Note that this is a guided sampling method that's distinctly different from the original question's "generate ray in random direction" method in that it is both:
More accurate: the images in the linked PDF suffer a bit from the PDF process. Figure 10 is a reasonable representation of the original - note that lack of bright speckle artifacts that you will sometimes see (as in figure 5 of the original presentation).
Significantly faster: as the original presentation notes, unguided Monte Carlo sampling can take quite a while to converge. More sampling rays = much more computation = more time.
After reading the slides (thank you for posting), I'll amend my answer as best I can.
Is this just a way of using russian roulette to terminate a path
while remaining unbiased? Surely it would make more sense to count
the emissive and reflective properties for all ray paths together
and use russian roulette just to decide whether to continue tracing
or not.
Perhaps the emitted and reflected properties are treated differently because the reflected path depends on the incident path in a way that emitted paths do not (at least for a spectral surface).

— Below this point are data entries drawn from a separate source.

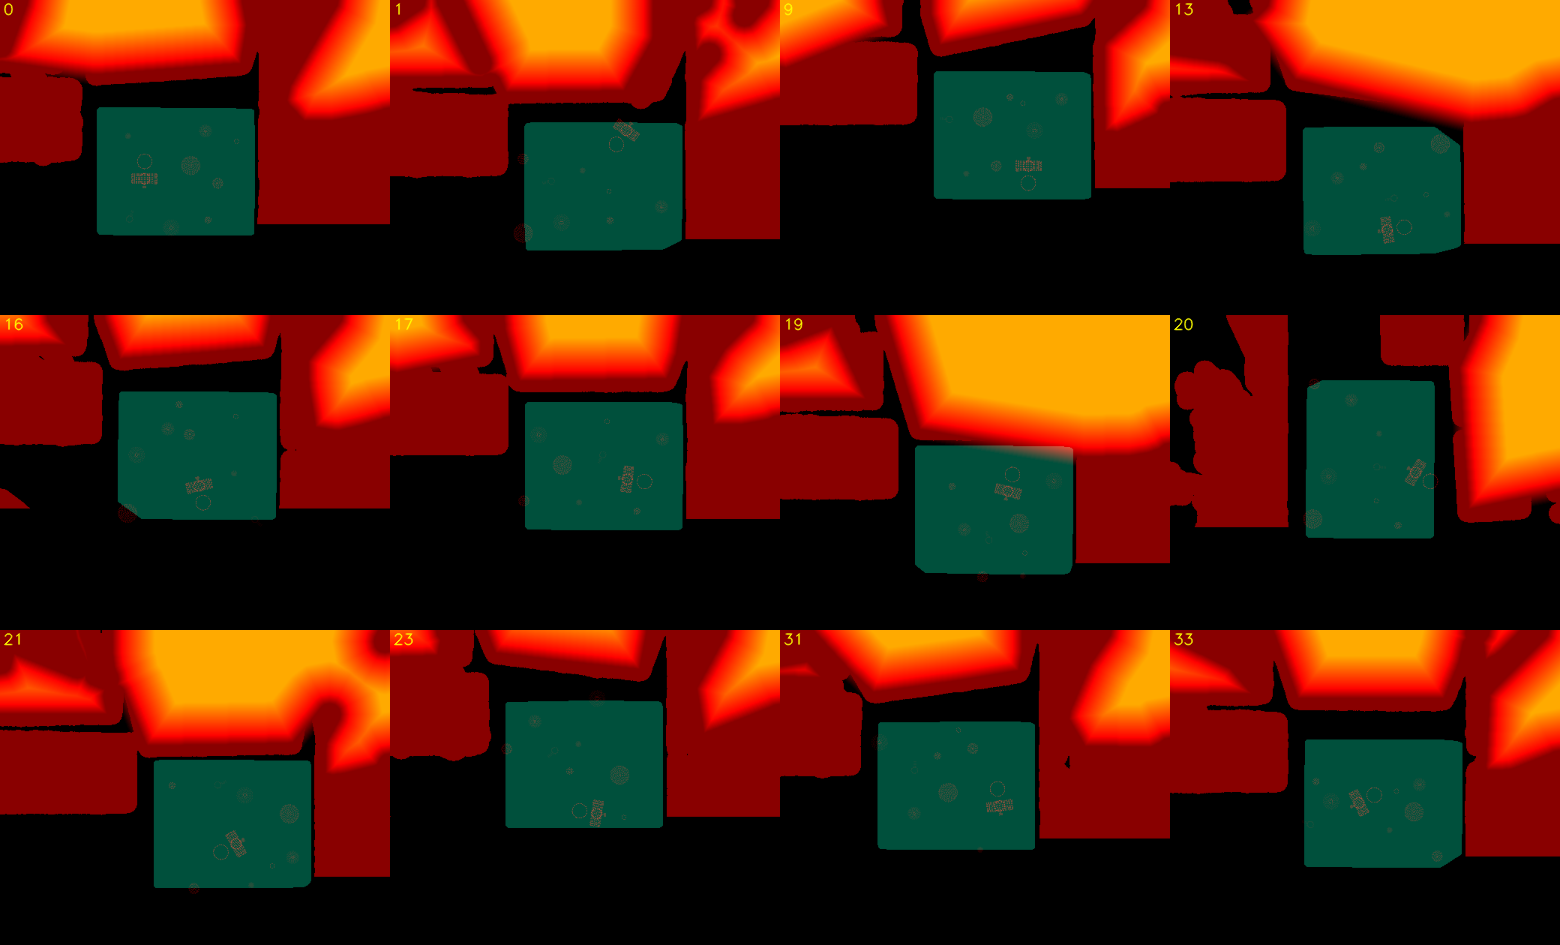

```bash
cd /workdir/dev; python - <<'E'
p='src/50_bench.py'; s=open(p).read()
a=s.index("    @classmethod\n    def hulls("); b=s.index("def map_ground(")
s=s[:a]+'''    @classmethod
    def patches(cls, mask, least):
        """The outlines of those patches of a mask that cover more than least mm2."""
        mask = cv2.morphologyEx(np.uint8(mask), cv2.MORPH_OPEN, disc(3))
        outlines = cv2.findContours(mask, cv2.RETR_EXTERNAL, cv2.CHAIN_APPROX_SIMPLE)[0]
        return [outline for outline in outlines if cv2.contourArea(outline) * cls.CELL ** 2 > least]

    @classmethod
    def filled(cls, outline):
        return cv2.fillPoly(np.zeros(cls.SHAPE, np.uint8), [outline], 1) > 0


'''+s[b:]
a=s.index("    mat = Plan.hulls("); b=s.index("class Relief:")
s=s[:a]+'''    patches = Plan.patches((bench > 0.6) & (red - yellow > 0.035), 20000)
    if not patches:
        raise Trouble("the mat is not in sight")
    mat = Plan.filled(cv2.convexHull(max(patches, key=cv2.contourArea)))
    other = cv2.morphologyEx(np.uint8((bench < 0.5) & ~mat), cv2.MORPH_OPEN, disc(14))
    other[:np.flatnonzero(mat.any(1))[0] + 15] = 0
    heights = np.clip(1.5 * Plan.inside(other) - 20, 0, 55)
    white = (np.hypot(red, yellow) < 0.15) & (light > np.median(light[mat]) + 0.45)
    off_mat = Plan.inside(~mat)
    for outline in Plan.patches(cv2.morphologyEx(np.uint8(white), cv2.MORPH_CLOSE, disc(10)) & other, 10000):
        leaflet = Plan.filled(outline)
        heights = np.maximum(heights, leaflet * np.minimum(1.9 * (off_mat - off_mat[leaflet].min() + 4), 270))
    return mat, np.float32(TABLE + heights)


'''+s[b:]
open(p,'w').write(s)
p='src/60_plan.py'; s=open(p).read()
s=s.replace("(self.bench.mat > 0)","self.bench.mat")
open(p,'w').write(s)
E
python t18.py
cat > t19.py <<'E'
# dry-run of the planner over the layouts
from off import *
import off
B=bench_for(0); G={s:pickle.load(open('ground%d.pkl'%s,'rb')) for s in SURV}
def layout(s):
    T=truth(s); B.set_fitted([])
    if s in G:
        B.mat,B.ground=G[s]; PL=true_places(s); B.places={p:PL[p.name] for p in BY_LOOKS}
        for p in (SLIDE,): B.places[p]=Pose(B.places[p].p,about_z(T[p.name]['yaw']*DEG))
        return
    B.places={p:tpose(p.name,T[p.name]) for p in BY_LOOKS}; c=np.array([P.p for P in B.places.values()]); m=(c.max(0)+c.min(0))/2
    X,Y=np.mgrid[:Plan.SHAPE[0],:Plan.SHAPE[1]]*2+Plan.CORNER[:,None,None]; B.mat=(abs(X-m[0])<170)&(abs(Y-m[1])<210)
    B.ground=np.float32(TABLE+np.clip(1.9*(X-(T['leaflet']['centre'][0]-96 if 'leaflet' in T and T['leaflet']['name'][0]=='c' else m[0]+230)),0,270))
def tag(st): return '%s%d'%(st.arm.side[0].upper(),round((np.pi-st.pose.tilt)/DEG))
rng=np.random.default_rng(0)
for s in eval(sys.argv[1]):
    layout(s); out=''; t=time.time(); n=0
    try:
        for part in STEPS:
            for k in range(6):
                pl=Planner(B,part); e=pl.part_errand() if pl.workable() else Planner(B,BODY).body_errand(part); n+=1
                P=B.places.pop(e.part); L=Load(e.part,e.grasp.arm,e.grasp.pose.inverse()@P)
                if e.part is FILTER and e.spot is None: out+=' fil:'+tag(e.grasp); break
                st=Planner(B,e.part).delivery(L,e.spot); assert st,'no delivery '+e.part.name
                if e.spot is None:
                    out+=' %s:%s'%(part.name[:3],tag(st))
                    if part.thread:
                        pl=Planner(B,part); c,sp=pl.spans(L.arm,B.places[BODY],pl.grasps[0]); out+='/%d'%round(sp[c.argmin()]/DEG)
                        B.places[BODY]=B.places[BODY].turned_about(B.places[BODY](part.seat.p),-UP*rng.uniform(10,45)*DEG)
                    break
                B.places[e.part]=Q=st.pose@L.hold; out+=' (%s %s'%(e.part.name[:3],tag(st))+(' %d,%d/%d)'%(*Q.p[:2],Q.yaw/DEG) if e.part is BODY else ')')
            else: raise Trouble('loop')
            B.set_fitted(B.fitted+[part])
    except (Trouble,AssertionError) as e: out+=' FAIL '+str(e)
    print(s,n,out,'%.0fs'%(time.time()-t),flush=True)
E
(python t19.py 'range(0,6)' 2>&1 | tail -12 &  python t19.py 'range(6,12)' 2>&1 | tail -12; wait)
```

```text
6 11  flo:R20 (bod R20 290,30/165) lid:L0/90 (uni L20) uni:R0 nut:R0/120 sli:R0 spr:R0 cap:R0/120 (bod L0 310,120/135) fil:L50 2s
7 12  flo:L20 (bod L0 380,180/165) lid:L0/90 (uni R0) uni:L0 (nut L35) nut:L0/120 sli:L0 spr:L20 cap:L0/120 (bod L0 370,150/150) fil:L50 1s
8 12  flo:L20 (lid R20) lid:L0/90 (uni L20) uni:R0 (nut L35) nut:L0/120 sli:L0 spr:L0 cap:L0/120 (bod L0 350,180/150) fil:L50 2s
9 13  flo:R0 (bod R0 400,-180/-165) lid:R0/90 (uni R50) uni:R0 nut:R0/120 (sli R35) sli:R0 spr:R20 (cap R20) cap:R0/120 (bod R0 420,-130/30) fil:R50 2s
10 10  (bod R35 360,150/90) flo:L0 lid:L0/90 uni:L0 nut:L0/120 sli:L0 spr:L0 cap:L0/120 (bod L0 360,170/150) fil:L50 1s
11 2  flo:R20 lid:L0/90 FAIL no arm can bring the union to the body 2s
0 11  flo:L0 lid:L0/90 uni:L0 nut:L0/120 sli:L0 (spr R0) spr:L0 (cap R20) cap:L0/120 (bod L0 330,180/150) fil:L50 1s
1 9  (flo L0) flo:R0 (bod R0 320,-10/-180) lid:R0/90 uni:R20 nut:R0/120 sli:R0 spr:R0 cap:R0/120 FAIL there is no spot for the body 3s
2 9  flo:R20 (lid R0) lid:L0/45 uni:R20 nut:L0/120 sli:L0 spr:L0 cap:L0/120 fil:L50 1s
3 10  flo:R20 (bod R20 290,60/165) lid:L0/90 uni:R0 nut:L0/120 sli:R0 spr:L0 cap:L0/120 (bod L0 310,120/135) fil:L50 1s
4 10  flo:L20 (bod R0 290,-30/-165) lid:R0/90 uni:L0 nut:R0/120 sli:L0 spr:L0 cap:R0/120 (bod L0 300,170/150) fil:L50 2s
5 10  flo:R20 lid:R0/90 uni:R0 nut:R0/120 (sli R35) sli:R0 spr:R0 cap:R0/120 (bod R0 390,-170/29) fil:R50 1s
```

Does the algorithm take a Bayesian approach and use prior information about the incidence angle as a prior for predicting the reflective angle? Or is this a Feynman integration over all paths to come up with a probability? It's hard to tell without digging deeper into the details of the theory.
My earlier black body comment is quite incorrect. I see that the slides talk about (R, G, B) components; black body emissivities are integrated over all wavelengths.
And here's a follow up question: why do some of these algorithms I'm
seeing (like in the book 'Physically Based Rendering Techniques')
only compute emission once, instead of taking in to account all the
emissive properties on an object? The rendering equation is
basically
L_o = L_e + integral of (light exiting other surfaces in to the
hemisphere of this surface)
A single emissivity for the surface would assume that there's no functional relationship on wavelength or direction. I don't know how significant it is for rendering photo-realistic images.
The ones that are posted are certainly impressive. I wonder how different they would look if the complexities that you have in mind were included?
Thank you for posting a nice question - I'm voting it up. It's been a long time since I've thought about this kind of problem. I wish I could be more helpful.
Yes that is a very basic implementation of Russian Roulette, though normally the probability of terminating would take into account the light intensity (i.e. less light means the value contributes less to the final summation so use a higher probability of terminating).